Tuesday, May 20, 2008

"we witnessed Patchwerk Man's first public engagement in over a decade. The old codger gave a good account of himself, with an uncompromising set of driving minimalism that built to a crescendo of droney/noise-based intensity. He brought along some fresh exclusives on cd-r but the management hadn't laid-on any cd decks for him so he just span vinyl, and even managed to entice some of the early arrivals up onto the dancefloor. The young lady who kept blowing him kisses made him very happy. Let's hope he gets a few more opportunities to play out soon, eh?" (Link)
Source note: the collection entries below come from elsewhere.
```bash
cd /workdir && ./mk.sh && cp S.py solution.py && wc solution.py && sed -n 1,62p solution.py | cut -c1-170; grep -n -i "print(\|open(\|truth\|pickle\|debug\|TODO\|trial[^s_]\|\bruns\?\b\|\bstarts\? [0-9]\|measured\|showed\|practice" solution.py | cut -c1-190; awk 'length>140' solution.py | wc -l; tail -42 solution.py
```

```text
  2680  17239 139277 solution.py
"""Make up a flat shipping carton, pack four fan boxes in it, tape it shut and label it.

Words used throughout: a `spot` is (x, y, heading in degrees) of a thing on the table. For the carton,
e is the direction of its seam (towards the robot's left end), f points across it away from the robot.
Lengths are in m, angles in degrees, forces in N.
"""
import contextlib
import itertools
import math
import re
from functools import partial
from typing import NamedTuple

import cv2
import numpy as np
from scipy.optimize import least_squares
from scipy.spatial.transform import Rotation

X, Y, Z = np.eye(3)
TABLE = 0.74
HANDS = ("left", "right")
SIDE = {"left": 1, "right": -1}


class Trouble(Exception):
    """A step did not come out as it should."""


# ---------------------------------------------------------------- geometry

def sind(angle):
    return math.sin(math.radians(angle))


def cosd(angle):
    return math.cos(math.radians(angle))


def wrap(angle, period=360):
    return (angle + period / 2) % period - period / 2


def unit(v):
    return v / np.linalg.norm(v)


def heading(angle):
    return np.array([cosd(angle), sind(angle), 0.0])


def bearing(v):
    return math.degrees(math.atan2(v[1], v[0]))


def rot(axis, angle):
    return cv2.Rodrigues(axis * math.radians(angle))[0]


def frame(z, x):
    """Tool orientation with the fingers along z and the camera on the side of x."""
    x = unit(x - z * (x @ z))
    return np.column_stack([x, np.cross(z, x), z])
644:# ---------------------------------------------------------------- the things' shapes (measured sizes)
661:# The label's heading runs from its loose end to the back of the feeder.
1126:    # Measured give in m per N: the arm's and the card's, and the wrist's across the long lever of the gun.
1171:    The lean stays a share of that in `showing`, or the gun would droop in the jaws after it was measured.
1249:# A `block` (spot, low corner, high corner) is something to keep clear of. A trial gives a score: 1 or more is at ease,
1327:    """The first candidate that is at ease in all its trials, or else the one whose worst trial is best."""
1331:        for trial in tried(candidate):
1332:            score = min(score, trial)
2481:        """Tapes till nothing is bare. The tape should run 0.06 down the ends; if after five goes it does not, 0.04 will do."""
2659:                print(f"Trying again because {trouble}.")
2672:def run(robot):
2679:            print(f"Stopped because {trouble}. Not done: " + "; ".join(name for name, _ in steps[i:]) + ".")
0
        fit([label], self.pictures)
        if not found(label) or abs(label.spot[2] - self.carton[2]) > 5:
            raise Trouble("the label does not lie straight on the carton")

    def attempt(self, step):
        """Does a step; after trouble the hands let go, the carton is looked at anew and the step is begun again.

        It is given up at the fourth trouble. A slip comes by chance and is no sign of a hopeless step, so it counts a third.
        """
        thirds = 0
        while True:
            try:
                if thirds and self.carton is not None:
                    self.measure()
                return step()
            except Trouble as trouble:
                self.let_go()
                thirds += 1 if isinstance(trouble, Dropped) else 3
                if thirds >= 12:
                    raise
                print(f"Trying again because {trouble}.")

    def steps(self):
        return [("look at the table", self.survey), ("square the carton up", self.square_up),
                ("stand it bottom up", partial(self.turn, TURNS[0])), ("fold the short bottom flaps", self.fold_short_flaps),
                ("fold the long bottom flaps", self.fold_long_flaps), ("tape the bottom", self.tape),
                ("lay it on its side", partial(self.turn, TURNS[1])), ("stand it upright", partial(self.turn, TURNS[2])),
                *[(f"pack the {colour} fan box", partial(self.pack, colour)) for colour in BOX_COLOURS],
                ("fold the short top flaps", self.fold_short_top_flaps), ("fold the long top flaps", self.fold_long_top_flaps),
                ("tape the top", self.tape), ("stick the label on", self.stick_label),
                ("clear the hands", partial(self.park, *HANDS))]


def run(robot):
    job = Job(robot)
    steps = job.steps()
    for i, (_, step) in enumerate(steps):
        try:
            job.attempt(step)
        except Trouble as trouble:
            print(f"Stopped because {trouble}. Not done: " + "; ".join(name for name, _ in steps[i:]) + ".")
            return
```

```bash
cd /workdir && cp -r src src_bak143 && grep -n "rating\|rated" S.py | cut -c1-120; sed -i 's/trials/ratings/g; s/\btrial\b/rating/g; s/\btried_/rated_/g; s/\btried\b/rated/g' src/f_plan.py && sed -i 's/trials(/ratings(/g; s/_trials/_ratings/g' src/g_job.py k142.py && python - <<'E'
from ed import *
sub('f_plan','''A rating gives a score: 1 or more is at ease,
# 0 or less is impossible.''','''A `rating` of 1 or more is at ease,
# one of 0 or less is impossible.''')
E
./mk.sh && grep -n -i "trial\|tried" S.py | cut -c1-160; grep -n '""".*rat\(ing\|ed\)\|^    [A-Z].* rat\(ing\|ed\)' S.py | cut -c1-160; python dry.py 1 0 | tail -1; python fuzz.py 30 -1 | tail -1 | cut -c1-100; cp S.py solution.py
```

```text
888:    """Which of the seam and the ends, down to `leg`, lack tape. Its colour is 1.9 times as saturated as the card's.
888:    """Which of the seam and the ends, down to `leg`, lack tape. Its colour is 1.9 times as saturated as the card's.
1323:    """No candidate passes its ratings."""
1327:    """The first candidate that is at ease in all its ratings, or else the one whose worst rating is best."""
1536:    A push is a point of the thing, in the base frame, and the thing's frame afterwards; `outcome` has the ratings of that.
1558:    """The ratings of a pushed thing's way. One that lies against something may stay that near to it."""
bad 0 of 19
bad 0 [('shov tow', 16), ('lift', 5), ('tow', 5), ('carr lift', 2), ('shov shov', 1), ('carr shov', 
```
Yeah erh... what he just said... I reckon ole Patchwerk was settlin' in for a quietly meditative set grooving the loneliness of the long distance warm up DJ, when folk mucked it up by getting up and dancing - One young lady was even giving it a few of the old 'shag the bass-stack' moves. Still he responded well to the pressure to actually keep folk moving with a blinding set. (I like Native in this regard - a proper old communal experience - everyone in it together.... a big square - none of the L-shaped bar nonsense you get at Cosies - or that U-Shape lark at The Croft). A cracking warm up - thoroughly enjoyed it - but Pendle Coven didn't flounder when so effectively passed the baton, playing a superbly unapologetic set of techno bangers.... Gutta is going on about there being MCs over in his write-up - I don't remember any of that, I was up the back nodding away oblivious... lovely stuff - found it quite hard to adjust to Appleblim's characteristic cerebrality when he came on.... but hey.... as Gutta insisted on telling everyone, we got six kids between us, and it was 3am man.....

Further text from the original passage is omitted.